“My life was made sweet by my parents, Edna and Marion C. Nelson; my sisters, Marjory and Enid; and my brother, Robert,” said Elder Russell M. Nelson. “My parents were model parents, and with them the family always came first; it does with me and my wife too. In my childhood virtually every night was family home evening. Of course, there wasn’t television then, and family finances were limited, so we played games in the evening or read or sang.
“Mother was an accomplished musician. She was a noted singer when my father met her while on assignment as a reporter for the Deseret News. He was covering a Tabernacle Choir concert in which my mother was a guest soloist. He was immediately impressed with her, and theirs was a storybook romance. While my parents may have had differences of opinion, as children we were never aware of any. They always supported each other, and we learned early that we couldn’t play one against the other.”
Elder Nelson remembers “how beautifully Mother sang to me whenever I was weary or not feeling well. She would cuddle me close to her and sing ‘Carry Me Back to Old Virginny.’ To this day I can hardly sing that song without getting a lump in my throat because of its special significance. Mother taught me how to pray, and she listened patiently to my nightly prayers.
“Daddy had a little morning ritual of coming into our rooms and singing this verse to us: ‘Up! Up! The sun is up. The dew is on the grass.’ It was always good to hear his voice, even when I was not too keen on getting up.
“One of the first things my parents acquired for their home was a piano. Mother sent me for piano lessons. But at about age ten, I decided that I would rather work in my dad’s office than sit long hours practicing the piano. Much to Mother’s dismay, I terminated her plans for my musical career.
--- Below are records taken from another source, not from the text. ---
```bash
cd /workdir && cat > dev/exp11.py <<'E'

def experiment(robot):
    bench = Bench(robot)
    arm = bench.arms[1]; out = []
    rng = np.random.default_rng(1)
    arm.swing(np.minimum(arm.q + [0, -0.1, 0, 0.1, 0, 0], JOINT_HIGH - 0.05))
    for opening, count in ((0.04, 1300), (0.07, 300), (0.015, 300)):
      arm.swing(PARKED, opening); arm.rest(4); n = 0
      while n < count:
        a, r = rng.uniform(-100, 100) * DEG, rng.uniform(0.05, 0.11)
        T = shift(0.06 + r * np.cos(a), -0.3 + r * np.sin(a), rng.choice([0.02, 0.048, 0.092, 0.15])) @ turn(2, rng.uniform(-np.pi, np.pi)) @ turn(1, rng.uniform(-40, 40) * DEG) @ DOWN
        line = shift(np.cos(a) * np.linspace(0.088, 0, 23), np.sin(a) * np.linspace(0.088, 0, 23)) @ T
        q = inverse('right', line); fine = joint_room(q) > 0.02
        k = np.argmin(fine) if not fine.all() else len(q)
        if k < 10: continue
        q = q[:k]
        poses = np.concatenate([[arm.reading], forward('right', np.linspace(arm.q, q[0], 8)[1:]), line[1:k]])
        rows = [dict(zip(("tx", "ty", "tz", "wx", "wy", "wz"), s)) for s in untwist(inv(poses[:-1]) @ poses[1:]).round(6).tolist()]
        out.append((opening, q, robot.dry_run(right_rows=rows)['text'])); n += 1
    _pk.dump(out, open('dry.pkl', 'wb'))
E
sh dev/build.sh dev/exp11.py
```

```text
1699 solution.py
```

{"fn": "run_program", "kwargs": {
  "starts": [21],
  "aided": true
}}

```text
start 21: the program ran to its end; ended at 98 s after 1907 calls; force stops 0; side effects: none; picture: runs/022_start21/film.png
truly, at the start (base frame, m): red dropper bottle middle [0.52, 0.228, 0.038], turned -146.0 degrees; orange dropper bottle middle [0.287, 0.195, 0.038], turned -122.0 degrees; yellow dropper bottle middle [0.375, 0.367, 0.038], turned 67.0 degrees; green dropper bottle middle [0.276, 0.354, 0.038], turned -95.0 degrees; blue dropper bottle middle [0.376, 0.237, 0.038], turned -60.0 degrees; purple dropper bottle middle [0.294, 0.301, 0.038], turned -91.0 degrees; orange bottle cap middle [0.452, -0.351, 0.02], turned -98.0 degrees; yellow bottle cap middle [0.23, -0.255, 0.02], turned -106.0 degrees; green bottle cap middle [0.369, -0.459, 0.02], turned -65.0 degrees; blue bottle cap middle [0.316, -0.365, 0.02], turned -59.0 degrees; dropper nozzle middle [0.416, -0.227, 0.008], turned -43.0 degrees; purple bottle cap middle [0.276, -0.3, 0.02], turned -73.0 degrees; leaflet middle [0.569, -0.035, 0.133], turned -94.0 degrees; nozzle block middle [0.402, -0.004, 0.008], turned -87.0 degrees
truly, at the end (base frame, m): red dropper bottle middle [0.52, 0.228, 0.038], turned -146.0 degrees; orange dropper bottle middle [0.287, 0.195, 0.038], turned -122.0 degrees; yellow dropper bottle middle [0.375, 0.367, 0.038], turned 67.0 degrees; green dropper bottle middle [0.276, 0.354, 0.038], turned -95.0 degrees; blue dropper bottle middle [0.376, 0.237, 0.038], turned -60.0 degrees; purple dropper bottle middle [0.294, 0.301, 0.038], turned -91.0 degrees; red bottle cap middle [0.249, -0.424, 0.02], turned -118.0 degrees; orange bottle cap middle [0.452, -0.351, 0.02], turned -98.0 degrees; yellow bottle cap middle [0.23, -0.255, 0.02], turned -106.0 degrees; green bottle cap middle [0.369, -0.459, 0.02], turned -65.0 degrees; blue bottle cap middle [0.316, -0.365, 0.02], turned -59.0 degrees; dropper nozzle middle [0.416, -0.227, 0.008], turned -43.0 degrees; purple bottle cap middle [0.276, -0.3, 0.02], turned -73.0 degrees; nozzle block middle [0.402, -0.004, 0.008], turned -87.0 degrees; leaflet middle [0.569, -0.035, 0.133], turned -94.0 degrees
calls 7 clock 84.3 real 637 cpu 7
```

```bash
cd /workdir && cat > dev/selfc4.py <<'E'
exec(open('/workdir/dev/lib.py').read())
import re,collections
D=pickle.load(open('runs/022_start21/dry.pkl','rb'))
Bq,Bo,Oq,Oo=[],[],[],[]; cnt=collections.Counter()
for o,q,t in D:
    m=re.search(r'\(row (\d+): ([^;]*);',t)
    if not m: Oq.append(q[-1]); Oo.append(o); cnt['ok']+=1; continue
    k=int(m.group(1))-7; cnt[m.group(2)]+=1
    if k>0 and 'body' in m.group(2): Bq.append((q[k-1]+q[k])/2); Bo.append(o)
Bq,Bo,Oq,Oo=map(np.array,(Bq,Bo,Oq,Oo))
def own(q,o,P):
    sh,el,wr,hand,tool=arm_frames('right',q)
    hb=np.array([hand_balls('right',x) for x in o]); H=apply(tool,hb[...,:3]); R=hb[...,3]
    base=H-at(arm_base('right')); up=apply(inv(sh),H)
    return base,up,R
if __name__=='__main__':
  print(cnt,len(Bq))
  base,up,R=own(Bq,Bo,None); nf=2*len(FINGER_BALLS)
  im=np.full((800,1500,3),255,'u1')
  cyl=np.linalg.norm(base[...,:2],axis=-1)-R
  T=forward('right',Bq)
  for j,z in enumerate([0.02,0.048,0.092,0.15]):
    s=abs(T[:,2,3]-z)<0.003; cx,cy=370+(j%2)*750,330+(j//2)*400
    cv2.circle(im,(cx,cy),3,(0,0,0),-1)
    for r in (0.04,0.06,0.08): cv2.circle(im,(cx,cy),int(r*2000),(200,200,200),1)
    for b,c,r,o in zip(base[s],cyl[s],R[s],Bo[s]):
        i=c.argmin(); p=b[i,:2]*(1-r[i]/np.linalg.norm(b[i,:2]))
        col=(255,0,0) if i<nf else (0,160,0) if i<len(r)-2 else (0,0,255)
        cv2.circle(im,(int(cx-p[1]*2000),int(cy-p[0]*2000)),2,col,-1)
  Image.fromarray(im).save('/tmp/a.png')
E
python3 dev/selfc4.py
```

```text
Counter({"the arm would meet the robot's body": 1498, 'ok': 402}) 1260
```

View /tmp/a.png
Of course I have lived to regret that shortsighted action. I have since spent many hours trying to teach myself to play the piano and the organ. I believe my deceased mother would be happy knowing that I now play the organ at the regular meetings of the General Authorities in the temple.”
Working as an errand boy in his father’s advertising business, Elder Nelson says that he learned to appreciate both the value of work and the people he met. His father had built his advertising business with the hope that his sons would join him. When Elder Nelson decided to become a doctor, his father may have been “somewhat disappointed.”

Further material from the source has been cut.